Un agacement qui ne risque guère de s'adoucir alors que tous les médias britanniques pro-Windsor interprètent le chevauchement entre les deux évènements, procès et visite en Italie, comme une manière bien peu élégante d'Harry d'éclipser le voyage d'Etat de son paternel.
Et qu'importe si Harry n'a évidemment pas été en mesure de choisir la date de son procès. Le duc est déjà accusé d'empiéter sur «une mission gouvernementale sérieuse, visant à renforcer les relations avec un allié européen clé dans un monde post-Brexit». «Exaspérant», juge le Times.
Les crêpages de chignon entre différentes factions (Buckingham, Kensington...) de la famille royale sont en effet bien documentés depuis des années. Voler la vedette à un membre senior du cabinet reste encore largement considéré comme d'une impolitesse notoire, si ce n'est un crime de lèse-majesté - en particulier quand il s'agit de séjours à l'étranger, source de maux de tête et d'innombrables heures de préparation logistique pour les assistants royaux.
Pour preuve, même la visite discrète du prince Harry en Ukraine, ce jeudi, dans le cadre de son travail auprès des vétérans blessés, a été balayée comme rien de plus qu'une tentative de «publicité positive» qui aurait fait de l'ombre aux adieux de son père à l'Italie. Avoir la prévenance de partager l'information après coup, pour éviter trop de battage médiatique, n'y a rien changé. Au Royaume-Uni, Harry est et restera un coupable tout désigné.
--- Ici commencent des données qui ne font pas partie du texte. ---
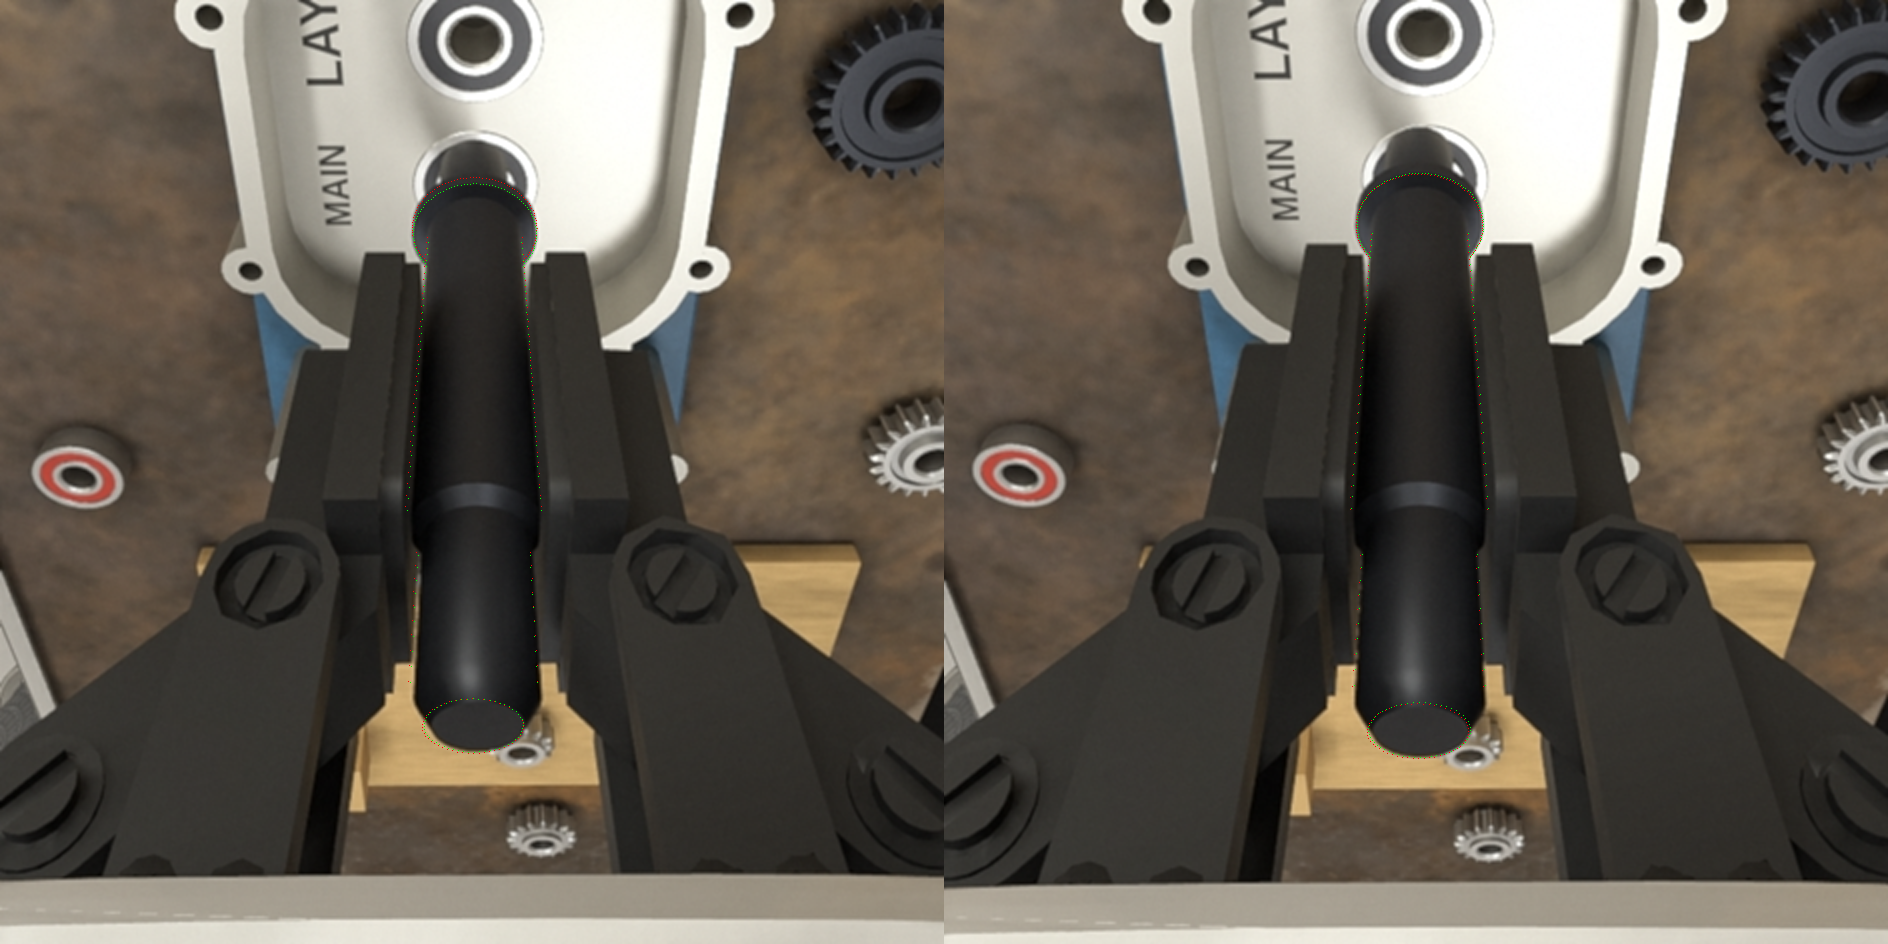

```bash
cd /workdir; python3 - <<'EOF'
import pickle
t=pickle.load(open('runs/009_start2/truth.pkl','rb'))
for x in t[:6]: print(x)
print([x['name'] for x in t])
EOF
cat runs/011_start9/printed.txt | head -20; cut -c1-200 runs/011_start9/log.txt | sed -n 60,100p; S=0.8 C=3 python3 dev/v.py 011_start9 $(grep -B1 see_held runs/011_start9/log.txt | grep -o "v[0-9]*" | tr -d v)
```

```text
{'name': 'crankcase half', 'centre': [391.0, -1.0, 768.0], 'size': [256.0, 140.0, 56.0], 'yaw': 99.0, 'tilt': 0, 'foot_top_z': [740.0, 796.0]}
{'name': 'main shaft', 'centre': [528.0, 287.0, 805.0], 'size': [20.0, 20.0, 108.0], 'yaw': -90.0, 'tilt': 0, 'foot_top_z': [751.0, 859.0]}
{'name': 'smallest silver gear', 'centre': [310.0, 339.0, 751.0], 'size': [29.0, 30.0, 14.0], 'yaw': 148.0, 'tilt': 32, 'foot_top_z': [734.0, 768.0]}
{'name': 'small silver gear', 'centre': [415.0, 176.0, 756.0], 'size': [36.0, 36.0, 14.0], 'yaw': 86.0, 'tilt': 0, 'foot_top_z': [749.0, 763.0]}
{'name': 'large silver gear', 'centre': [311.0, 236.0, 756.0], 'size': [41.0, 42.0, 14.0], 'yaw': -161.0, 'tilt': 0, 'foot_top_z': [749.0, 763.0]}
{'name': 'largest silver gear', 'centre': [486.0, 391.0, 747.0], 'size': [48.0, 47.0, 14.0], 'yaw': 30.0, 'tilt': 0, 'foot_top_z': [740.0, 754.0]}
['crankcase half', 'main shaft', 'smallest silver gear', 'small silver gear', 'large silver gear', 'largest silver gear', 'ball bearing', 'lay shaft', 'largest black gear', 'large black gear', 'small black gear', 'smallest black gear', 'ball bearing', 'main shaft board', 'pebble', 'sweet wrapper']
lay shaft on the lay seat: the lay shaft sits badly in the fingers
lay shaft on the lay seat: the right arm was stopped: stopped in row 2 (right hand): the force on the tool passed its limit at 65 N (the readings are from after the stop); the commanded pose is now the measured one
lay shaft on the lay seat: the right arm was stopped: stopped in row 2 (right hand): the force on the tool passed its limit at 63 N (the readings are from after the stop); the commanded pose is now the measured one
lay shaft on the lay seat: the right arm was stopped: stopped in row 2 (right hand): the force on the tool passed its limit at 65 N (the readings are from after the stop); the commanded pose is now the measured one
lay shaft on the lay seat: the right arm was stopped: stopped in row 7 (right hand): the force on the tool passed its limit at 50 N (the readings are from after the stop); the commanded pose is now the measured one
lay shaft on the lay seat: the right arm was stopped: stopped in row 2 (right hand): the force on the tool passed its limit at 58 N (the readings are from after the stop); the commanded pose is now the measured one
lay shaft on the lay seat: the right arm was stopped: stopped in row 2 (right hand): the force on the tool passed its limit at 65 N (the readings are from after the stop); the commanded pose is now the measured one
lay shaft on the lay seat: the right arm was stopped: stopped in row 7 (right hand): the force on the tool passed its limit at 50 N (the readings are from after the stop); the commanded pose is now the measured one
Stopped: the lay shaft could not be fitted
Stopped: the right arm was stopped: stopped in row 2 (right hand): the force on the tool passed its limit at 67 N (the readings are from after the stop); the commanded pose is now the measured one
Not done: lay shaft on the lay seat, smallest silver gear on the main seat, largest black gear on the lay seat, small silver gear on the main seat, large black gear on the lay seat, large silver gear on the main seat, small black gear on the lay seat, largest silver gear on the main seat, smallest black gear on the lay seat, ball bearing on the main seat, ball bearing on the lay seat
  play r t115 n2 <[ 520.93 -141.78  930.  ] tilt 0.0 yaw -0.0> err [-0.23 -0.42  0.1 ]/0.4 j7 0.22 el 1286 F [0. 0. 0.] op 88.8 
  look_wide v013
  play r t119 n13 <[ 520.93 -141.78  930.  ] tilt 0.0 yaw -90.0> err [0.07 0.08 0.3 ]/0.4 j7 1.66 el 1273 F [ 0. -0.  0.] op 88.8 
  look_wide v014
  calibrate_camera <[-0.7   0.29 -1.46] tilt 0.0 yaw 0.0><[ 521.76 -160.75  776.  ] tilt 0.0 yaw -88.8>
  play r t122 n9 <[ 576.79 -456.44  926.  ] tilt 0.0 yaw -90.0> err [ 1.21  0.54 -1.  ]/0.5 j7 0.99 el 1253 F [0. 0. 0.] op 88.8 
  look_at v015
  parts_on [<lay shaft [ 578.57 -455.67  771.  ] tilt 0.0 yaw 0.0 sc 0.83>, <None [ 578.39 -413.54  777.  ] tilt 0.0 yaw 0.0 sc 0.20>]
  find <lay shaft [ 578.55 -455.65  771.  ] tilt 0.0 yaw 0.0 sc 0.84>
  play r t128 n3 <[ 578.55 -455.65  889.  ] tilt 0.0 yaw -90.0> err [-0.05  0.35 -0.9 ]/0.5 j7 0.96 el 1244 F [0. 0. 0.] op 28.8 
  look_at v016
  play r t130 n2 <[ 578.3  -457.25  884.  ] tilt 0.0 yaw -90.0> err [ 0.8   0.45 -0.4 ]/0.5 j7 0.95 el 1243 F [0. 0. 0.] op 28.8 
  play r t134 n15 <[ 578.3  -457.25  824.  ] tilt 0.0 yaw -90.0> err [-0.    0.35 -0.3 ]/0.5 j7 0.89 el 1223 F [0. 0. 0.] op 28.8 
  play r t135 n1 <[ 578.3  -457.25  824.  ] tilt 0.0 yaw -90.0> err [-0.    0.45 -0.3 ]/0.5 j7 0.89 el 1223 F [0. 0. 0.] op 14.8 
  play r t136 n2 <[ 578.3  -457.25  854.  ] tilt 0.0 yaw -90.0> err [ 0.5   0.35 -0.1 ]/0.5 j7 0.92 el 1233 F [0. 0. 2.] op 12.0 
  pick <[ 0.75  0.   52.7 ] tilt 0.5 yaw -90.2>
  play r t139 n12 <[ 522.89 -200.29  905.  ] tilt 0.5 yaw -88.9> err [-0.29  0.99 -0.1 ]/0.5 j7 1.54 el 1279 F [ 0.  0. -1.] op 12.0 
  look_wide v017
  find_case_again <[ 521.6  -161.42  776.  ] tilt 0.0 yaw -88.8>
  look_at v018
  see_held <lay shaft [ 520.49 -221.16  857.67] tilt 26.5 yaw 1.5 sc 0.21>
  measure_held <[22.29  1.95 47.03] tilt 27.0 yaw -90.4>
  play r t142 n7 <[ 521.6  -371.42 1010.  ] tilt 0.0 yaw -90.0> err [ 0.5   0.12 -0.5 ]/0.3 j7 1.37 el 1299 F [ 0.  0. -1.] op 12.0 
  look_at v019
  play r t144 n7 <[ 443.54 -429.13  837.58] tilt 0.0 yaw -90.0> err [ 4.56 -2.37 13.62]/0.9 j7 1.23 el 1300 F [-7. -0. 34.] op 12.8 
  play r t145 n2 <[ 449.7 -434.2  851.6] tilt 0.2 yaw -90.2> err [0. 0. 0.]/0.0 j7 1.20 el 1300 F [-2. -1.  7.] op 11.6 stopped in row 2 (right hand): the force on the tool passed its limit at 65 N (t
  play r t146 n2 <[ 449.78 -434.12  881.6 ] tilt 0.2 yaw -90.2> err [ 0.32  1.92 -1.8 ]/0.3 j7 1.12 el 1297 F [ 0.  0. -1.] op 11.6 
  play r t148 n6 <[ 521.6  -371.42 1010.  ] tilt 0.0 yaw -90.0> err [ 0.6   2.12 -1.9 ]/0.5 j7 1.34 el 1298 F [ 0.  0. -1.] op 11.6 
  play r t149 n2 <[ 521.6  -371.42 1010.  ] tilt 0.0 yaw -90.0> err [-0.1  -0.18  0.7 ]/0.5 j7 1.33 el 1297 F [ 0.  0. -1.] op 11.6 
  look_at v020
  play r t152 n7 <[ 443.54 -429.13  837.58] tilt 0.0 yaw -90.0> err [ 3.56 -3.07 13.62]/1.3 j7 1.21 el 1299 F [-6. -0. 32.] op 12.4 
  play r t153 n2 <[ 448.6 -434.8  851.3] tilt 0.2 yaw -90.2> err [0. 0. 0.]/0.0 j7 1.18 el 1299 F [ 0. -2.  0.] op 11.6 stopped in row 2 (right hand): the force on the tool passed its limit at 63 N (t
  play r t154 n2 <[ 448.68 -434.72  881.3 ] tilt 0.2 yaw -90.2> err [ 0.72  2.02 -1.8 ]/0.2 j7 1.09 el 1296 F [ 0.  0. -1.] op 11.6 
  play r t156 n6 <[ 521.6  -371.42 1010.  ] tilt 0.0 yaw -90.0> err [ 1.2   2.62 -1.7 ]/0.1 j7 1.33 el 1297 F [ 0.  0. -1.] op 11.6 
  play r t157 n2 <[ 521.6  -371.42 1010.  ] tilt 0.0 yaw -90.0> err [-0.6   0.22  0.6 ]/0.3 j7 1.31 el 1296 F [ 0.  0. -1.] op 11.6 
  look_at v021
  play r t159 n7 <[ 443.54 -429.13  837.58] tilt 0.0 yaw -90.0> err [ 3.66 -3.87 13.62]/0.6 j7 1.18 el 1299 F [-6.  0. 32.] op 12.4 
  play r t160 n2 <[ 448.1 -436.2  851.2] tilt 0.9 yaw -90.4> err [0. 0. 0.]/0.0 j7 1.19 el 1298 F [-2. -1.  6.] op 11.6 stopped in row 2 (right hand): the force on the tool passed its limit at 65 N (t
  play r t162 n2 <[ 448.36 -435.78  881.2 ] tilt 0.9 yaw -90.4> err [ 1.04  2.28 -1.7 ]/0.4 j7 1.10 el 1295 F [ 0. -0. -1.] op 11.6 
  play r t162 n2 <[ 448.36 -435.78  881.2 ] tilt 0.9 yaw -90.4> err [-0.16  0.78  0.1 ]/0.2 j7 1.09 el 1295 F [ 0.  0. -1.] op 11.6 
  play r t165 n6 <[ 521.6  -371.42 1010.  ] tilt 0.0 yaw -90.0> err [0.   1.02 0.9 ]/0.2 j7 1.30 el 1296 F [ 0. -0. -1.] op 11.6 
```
Alors que les Sussex et les Windsor semblent désormais condamnés à rivaliser sans jamais pouvoir se rencontrer, l'issue du procès d'Harry sur le rétablissement de sa protection policière pourrait s'avérer déterminante pour le futur des relations avec son géniteur.
Si Harry obtient le droit à une protection policière automatique à chaque visite, il pourrait effectivement envisager de revenir plus souvent dans son pays d'origine - même si rien ne dit que Meghan en veuille autant, compte tenu de l'accueil qui lui serait probablement réservé en terres britanniques. Une occasion unique pour ses deux enfants, Archie et Lilibeth, de faire connaissance avec un grand-père et un pays d'origine qu'ils ne connaissent pas.
En revanche, si le duc venait à perdre cette longue et coûteuse bataille judiciaire... Comme il l'a répété lui-même à plusieurs reprises, il est peu probable qu'il veuille poser le pied là où il se sent en insécurité permanente. Encore moins y exposer sa famille. Quitte à ce que son père n'ait jamais l'occasion de serrer ses petits-enfants dans ses bras.